How Many People Are You Managing?

Kathleen McClesky, of KM Consulting and Training, outlined a way to determine how many people a manager of volunteers is responsible for and a way to convert that to FTEs (Full Time Equivalency is the term many government organizations use to indicate a full time employee).  Volunteer Today found this a helpful tool.

1.  Add up how many paid staff there are in the organization where you work as the manager of volunteers. 

2.  Calculate the number of hours per year the paid staff work.  Say, 50 weeks per year X 40 hours per week.  (Remember this is a rough estimate, not including holidays or sick leave).  So the average worker puts in 2000 hours per year at work.

3.  Calculate the number of hours volunteers serve in a given year.  If your volunteers give 30,000 hours (and yes, count the episodic folks) you would be supervising the equivalent of 15 full time workers.
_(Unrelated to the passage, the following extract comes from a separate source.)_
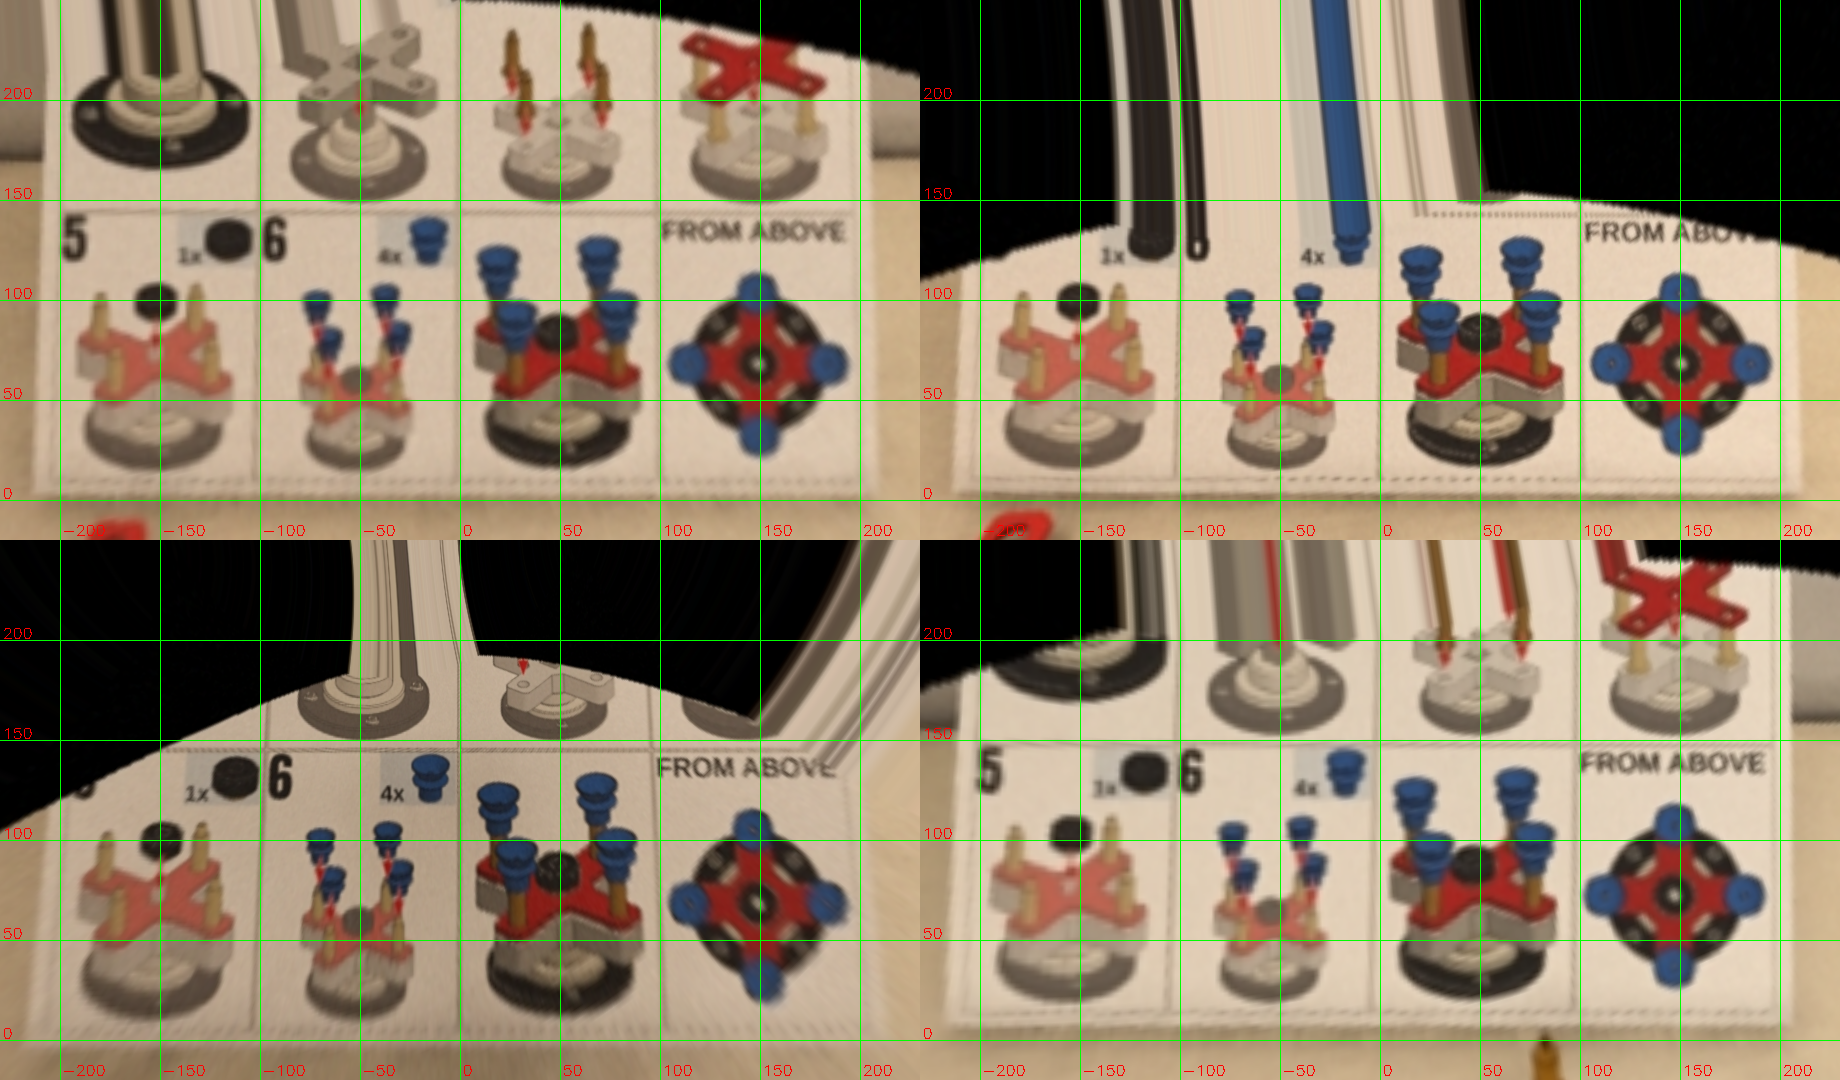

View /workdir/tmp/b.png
You need to use your own organizations numbers to more accurately craft this formula into the reality of your situation, but it does give a rough approximation of your “human resource” responsibilities.  Thanks to Kathy for devising this little formula. 

Keep in mind that most people do not supervise 200 people who are paid staff.  The manager of volunteer’s human resource management skills are tested all day long with the types of things supervisors of paid staff may only see occasionally.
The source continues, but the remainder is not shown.